I have played it three times, each time more enlightening about the big picture Naughty Dog is trying to express yet is falling on I fear too many deaf ears. Considering the outcry over it winning game of the year at several awards show, especially the prominent The Game Awards, I imagine many believe earnestly that this game is indeed a severely overrated title.

This is a game that toys with your emotions on a regular basis, asks, it seems too much, of its playerbase with regards to sympathy and empathy for its diversely motivated cast in relation to one another. It challenges presumptions on the nature of revenge stories and how they are almost never as black and white as we have largely been made to see them. It does so by having you play half the game as Protagonist Ellie’s target of vengeance: Abby, the killer of Joel, Ellie’s adoptive father and first game’s protagonist.

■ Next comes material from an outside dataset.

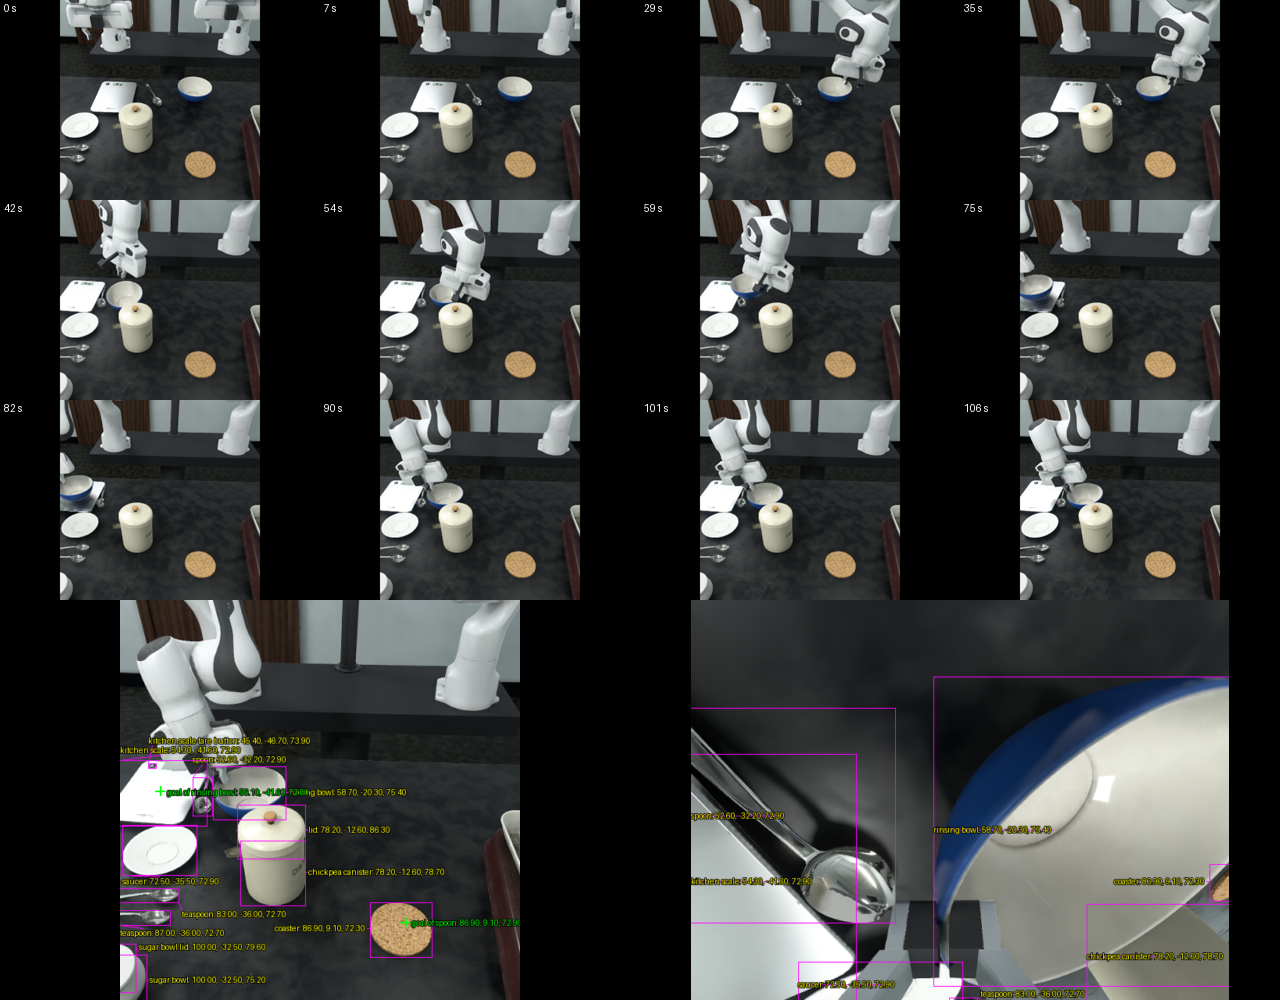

I would like to think that this game would’ve gone over a little better before the dire events of 2020 clouded everyone’s state of mind. After all, is it not the point that a game is meant to be escapist, to help us get away from the very real fears and pain that year gave us and has spilled over into 2021?

The Last of Us part II certainly does transport us into a convincing post-apocalyptic world where the dangers from the infected are just as harrowing as the hardened survivors. This is easily the most visually impressive game for the PlayStation 4, a beautiful swan song alongside Ghost of Tsushima in sending off a system that perhaps pulled off more than its hardware could ultimately chew. After all, my PS4 just died on me.

All that being said, the discourse over TLOU2 has made me very, very bitter. So much so, I try my best to avoid any videos or discussions on it in fear of having a take that is wrathfully against it. My experience with the game paints it as such a harrowing yet watertight experience I don’t personally care for any rebukes even if they did come from an honest place.

There are some out there that are generally on the same page as me, at least letting me know I am not alone, Noah Caldwell Gervais being the best example. In fact, I will link the video Gervais did on both both Last of Us’ so you can peruse for yourself.

I don’t necessarilly agree with every last thing he says about The Last of Us series, but my god it is still a refreshing perspective compared to the bandwagon out there. Check out his other stuff as I strongly recommend it.

As much as it pains me that my game of the year is so despised, I do try to be accommodating to those out there who dislike it on grounds that it is honest and not part of some grift. If they earnestly felt a way about this game that is at odds from me, then what can I or anyone else say?

The Last of Us part II exudes emotion powerfully and it is in truth a rock solid companion piece to its predecessor. In some ways, I view it not unlike the Godfather part II, a much less problematic cinematic comparison then that one time someone compared it to Schindler’s List. Both are indeed dark and about the complexity of the human condition, but in starkly different ways.

I would like to think that more and more people will warm to Last of Us part II as the astoundingly bold and successful experiment it was in interactive storytelling, let alone a great expansion on the survival mechanics of shooting, sneaking and exploring as the first’s.

But if 2020 has taught us anything, few things if anything are certain anymore. A truly great game may forever be seen as something much lesser, and that’s a shame.

Originally posted 2021-01-15 03:03:49.